A robot with a spring in its tail
To test the tail-stiffening theory, Zhong and his colleagues decided to build a swimming robot with independently controlled tail stiffness. Their tuna-like robot, which they describe in Science Robotics, has a fixed head and a tail that moves from side to side to provide thrust. At the end of the tail is a joint attached to a passive fin. The stiffness of this joint can be adjusted by tensioning a tendon-like spring; pulling harder on the spring increases torsional stiffness.
When the researchers played around with the stiffness of the robot’s tail joint and combined their findings with mathematical modelling, they found that both swimming speed and efficiency are closely tied to tail stiffness. When the frequency of tailbeats is low, the swimming speed increases in tandem with the frequency. Above a certain frequency, however, the distance travelled with each tailbeat (and thus the robot’s efficiency) starts to drop if tail stiffness remains constant.
To maintain the relationship between frequency and speed (and thus keep the robot’s efficiency high), the researchers found that the tail needs to stiffen. Indeed, the relationship between speed and optimal tail stiffness proved remarkably simple: to maximize efficiency, tail stiffness needs to scale with swimming speed – or tailbeat frequency – squared. “If you want to flap your tail twice as fast – twice the frequency – you should pull on that tendon with four times the strength,” says team leader Dan Quinn.
Variable missions
While robots with stiff tails are good at swimming fast, Zhong notes that once their tailbeat frequency drops, so does their efficiency. “The benefit of using tunable tail stiffness is to help the robot always stay at a peak efficiency, as much as possible,” he says. This is important because while real fish are good at multi-speed missions (such as swimming rapidly to a reef and then slowing down to feed), swimming robots are generally “terrible” at them, Quinn adds.
To test the effectiveness of a tuneable tail for this type of mission, the researchers put their robot in a tank with flow speeds that varied from 0.1 to 0.65 metres per second over a period of 15 minutes and directed it to maintain its position by adjusting its tailbeat frequency. When they compared the tunable tail with tails that were moderately stiff, completely rigid, and fully de-tensioned, they found that the tunable tail used 16, 41 and 55 per cent less energy respectively. The loose and rigid tails also proved unable to reach the high speeds needed later in the mission.
Fish save energy by swimming in schools
Quinn says that the team’s findings could make it possible to deploy large swarms of small, cheap fish-like robots. Thanks to the multi-speed efficiency of their adjustable tails, such robots could be deployed remotely, travel to their mission quickly and then slow down to complete tasks such as climate and environmental measurements or large-scale mapping.

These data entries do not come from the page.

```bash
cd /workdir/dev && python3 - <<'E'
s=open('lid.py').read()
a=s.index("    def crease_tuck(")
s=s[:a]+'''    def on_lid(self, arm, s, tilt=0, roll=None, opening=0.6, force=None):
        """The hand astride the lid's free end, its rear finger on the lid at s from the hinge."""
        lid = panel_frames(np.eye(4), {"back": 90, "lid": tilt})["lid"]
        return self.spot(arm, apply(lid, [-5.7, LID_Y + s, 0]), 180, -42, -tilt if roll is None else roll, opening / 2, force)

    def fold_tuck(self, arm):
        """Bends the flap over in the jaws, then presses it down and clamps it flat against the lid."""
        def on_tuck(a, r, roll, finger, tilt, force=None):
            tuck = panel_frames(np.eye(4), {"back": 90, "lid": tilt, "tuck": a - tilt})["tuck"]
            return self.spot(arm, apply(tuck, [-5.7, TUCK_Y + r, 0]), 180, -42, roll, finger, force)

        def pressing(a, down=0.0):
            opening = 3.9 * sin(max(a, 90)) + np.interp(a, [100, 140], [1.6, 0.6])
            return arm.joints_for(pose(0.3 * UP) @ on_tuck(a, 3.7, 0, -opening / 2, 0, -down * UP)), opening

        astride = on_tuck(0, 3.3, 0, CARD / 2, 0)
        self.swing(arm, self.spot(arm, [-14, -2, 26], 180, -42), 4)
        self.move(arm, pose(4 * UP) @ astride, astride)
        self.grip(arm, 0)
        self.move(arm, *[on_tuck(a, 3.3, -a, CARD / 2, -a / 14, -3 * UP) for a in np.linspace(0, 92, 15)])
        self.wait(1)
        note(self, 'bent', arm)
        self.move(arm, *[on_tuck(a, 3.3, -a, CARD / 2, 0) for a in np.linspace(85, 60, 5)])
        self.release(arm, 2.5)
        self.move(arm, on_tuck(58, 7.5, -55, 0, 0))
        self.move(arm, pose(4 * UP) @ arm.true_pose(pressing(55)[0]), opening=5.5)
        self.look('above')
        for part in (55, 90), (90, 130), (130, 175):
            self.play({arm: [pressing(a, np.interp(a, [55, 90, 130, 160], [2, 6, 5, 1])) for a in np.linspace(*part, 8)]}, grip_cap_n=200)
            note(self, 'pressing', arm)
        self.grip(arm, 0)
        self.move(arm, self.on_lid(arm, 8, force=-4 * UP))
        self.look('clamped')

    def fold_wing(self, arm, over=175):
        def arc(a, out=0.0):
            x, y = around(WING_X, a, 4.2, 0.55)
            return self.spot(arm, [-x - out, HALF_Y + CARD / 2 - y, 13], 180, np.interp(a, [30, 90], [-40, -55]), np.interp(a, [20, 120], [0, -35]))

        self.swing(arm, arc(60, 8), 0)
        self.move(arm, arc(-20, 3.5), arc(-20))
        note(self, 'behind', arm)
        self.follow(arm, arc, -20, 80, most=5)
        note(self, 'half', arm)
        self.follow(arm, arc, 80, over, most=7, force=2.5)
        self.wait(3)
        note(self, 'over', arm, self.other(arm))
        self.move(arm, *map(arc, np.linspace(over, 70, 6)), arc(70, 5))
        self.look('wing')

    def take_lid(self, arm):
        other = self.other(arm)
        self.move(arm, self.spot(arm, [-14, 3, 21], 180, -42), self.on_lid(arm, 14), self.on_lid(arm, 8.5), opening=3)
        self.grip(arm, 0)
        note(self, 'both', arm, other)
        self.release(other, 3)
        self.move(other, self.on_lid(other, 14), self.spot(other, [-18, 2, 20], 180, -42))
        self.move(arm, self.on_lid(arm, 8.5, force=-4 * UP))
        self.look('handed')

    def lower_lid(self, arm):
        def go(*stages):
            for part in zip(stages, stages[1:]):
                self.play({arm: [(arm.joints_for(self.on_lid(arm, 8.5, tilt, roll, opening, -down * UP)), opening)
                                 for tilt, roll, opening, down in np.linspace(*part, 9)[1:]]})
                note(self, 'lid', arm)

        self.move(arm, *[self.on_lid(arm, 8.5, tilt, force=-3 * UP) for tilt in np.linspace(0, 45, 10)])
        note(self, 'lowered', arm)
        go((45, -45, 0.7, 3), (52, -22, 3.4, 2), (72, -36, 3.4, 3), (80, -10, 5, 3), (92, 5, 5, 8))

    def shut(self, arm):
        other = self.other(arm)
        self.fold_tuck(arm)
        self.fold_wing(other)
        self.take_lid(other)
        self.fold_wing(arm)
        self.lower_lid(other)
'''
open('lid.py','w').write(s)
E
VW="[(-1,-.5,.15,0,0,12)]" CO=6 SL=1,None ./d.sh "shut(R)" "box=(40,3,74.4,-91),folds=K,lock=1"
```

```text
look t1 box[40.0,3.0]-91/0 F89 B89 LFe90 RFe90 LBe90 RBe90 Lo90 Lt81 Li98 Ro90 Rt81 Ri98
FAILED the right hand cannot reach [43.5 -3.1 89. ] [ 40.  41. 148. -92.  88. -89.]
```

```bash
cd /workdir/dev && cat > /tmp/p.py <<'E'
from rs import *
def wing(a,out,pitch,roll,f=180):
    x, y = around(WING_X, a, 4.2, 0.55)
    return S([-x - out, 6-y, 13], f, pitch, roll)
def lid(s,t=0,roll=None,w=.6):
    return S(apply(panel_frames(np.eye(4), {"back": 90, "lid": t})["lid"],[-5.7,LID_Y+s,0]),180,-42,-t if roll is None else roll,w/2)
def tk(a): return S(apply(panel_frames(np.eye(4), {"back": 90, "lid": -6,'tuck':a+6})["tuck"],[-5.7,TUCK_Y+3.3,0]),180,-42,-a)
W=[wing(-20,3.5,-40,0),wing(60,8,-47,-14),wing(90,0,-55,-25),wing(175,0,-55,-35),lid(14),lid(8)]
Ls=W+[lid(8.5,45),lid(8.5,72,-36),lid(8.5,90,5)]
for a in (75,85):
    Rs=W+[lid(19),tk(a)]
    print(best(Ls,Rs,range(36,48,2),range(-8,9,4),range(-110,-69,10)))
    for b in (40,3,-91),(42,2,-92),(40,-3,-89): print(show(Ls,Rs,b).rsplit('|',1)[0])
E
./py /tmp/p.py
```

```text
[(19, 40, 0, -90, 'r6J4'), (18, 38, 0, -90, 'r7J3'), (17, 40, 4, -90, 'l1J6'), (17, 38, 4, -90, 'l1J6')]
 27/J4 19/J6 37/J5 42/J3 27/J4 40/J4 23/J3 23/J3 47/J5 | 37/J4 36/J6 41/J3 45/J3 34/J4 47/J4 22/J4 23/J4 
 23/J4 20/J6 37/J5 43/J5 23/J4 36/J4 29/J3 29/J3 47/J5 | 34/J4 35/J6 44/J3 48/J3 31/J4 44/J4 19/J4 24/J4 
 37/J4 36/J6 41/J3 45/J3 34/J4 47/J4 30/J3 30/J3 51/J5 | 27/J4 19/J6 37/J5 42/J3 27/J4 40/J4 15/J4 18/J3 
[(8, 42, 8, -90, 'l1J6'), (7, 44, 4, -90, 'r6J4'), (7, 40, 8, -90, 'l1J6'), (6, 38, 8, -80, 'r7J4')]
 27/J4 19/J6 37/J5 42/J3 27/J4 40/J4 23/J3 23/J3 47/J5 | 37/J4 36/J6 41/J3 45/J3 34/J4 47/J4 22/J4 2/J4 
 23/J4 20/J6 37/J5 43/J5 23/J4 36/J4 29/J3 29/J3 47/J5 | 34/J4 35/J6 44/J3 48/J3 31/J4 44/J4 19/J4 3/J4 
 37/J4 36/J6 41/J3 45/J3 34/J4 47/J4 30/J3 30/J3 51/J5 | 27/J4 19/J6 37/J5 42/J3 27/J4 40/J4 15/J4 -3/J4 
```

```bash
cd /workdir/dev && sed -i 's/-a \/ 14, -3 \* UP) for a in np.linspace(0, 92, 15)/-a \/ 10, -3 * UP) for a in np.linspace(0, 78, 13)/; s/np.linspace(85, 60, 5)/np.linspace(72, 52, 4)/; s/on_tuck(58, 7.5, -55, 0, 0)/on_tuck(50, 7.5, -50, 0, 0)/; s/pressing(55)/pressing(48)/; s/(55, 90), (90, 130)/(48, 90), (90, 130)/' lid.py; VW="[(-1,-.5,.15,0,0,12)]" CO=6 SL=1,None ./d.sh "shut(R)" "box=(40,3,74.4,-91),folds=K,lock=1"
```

The team are keen to explore how their findings translate to different-sized swimming robots, particularly as their modelling suggests that tunable tail stiffness becomes more important in bigger fish. Qiang tells Physics World that he would also like to explore advanced ways of controlling stiffness, such as artificial muscle networks. This would enable him to investigate the impact of tunable stiffness all over the robot’s body, which is likely to be closer to how a real fish behaves.